Friday, September 30, 2016

Baby Bean

There has only been one day in my life that I have felt complete darkness. A total lack of hope and peace. A lack of understanding that left me scared and angry and broken like I have never been before. 

This day was Wednesday, September 21st. The day I found out I was losing my baby. 

But to fully tell this story, we have to start on September 3rd, one of the happiest days of my life. The day that I, as countless women before me have, peed on a stick, waited impatiently for little pink lines, felt my heart flutter in ways it never has before, and ran into the living room to tell my husband he was finally a daddy. We laughed, I cried.
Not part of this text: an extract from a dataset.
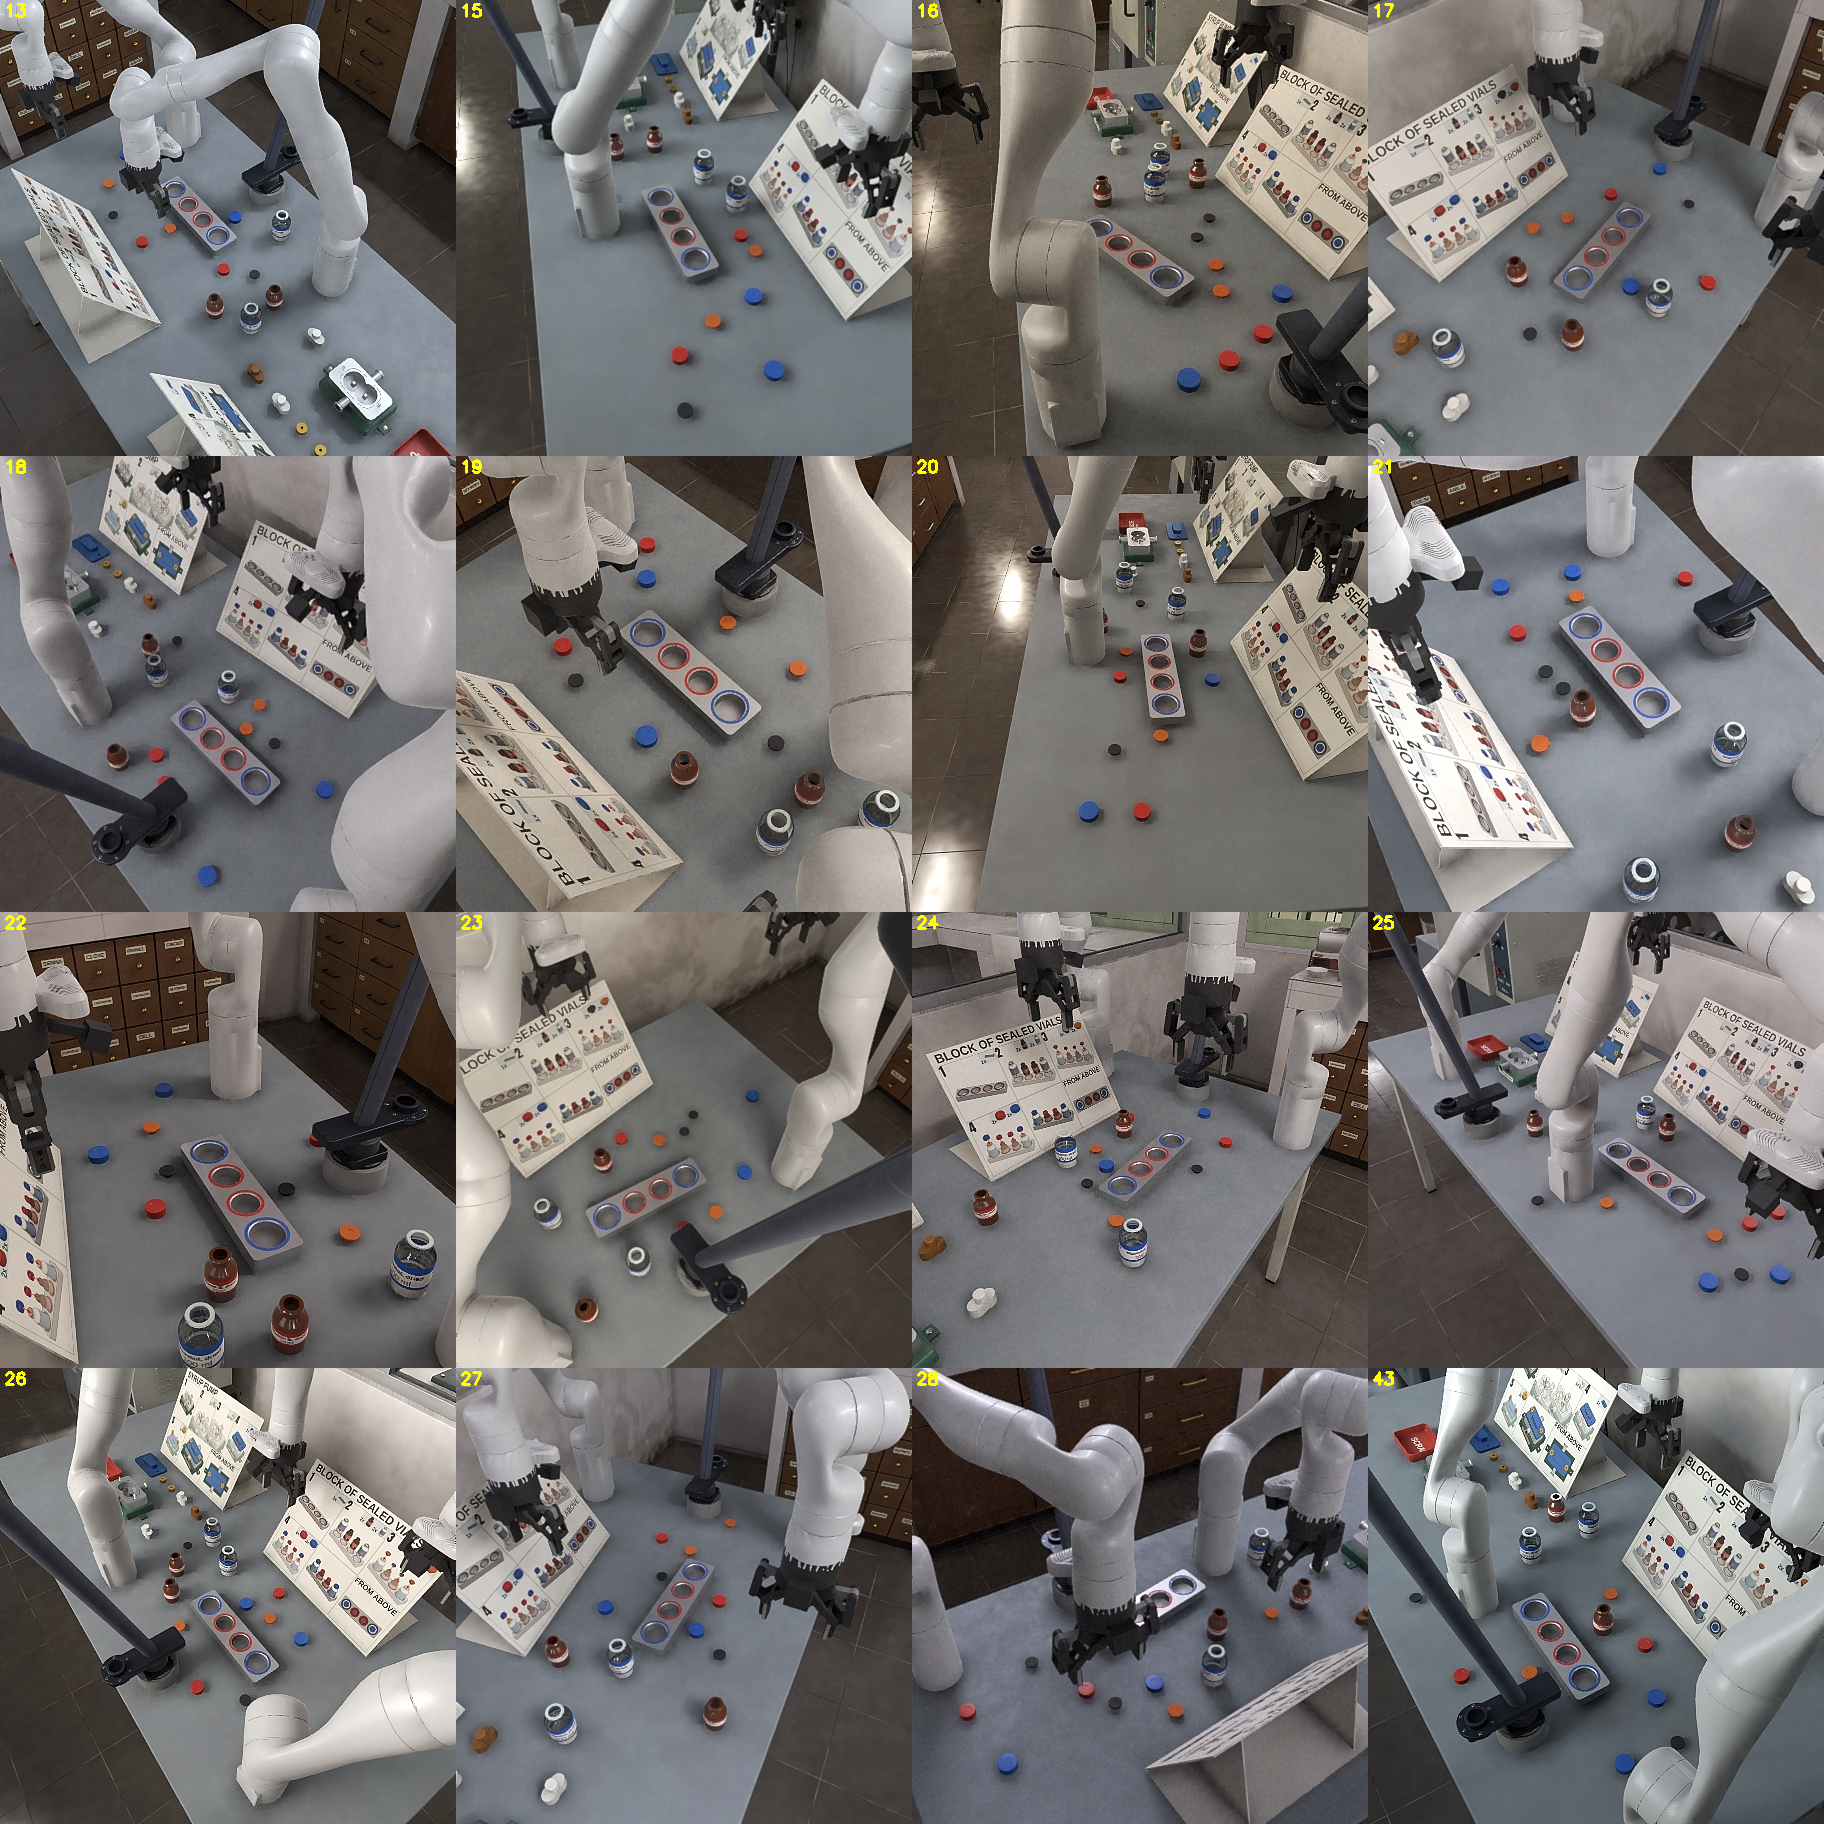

We spent the day talking about our dreams for our kid, our goals in parenting, the logical stuff and the not so logical stuff. I immediately started a Pinterest board to plan out the nursery, and started day dreaming about anything and everything concerning being a mom. Before we went to bed I got out an old empty journal and wrote my sweet baby a letter, as did Lewis. 

"Dearest Baby Hudson,
 Today, little one, I found out you existed. You have filled your daddy’s heart and mine in crazy new ways. In joyful ways. All day waves of terror crashed over me. And I kept thinking to myself “I am a momma.” Someone (you) will have expectations of me now. You will look at me like I look at my own sweet momma. That, my love, is an incredible gift. And I am terrified and joyful. I have wonderful dreams for what you will become. Who you will become. But I want to teach you to love Christ most of all. And find & know yourself completely in Him. I still struggle to do that, so I don’t know how I’m going to teach you to. There is a lot I’m still learning about myself. But one thing I am sure of every second since I found out, is how much I want you. How much I adore you & cherish you and love you. How excited I am to hold you for 9 months & learn all about you. I love you so, sweet baby of mine. I have prayed for you, and thank God for you. Every moment.
Goodnight my love, 
-Momma"

"Welcome to Earth, kiddo!
 Seriously I am stoked. Found out this morning you’re en-route. Number one thing that I hope I can help you see is that God is the most important One in your life. He made you, He planned out your conception, knit you together in your mother’s womb, etc. You are His child. I cant wait to teach you all the things! We are going to have so much fun. I love you.
  Love,
   Dad"

As you can imagine the days after this were all filled with planning and excitement. We were bursting at the seams to tell people. It was too early to publicly announce anything, but we almost immediately told our parents. Lewis' mom told me she had a dream three weeks prior predicting this baby, and that she thought it was going to be a girl. We bought baby shoes, and the cutest little NASA shirt you've ever seen. We nicknamed baby Bean, and celebrated our new secret life every day. On September 8th I wrote Bean a second letter.

"Baby Bean,
         Apparently you are the size of a sweet pea! Your furry big brother Jesse had been extra cuddly. I wonder if he knows about you. Your daddy loves you so much. He keeps putting avocados on all my food (they help grow your brain). J
            Your grandma and paw-paw Evett are so excited! So is your uncle Garrett, who is the raddest person ever by the way. You’re going to love him. Apparently your grandma Hudson had a dream that I was pregnant with you three weeks ago. And she told me you were a girl. I guess we’ll see! J
            I am tired all the time. Ha, growing you takes a lot of energy. I found this yesterday and cried: 
“I am not alone. Running errands and talking on the phone, I am pleasantly reminded I am not alone. Little tiny hands, a precious rounded knee, pushing and twisting that no one can see. Oh sweet child kicking up your heels, it is our little secret that only I can feel. I look forward to your birth, when I can kiss your skin, but for now I will just smile as I feel you play within.”
I love you. 
-Momma"

We told a few more close friends, and made plans to tell others for Christmas or upcoming birthdays. I had completely dropped caffeinated coffee, and you guys know how much I depend on coffee. But it was surprisingly easy. It was a sacrifice for my kid - I didn't hesitate.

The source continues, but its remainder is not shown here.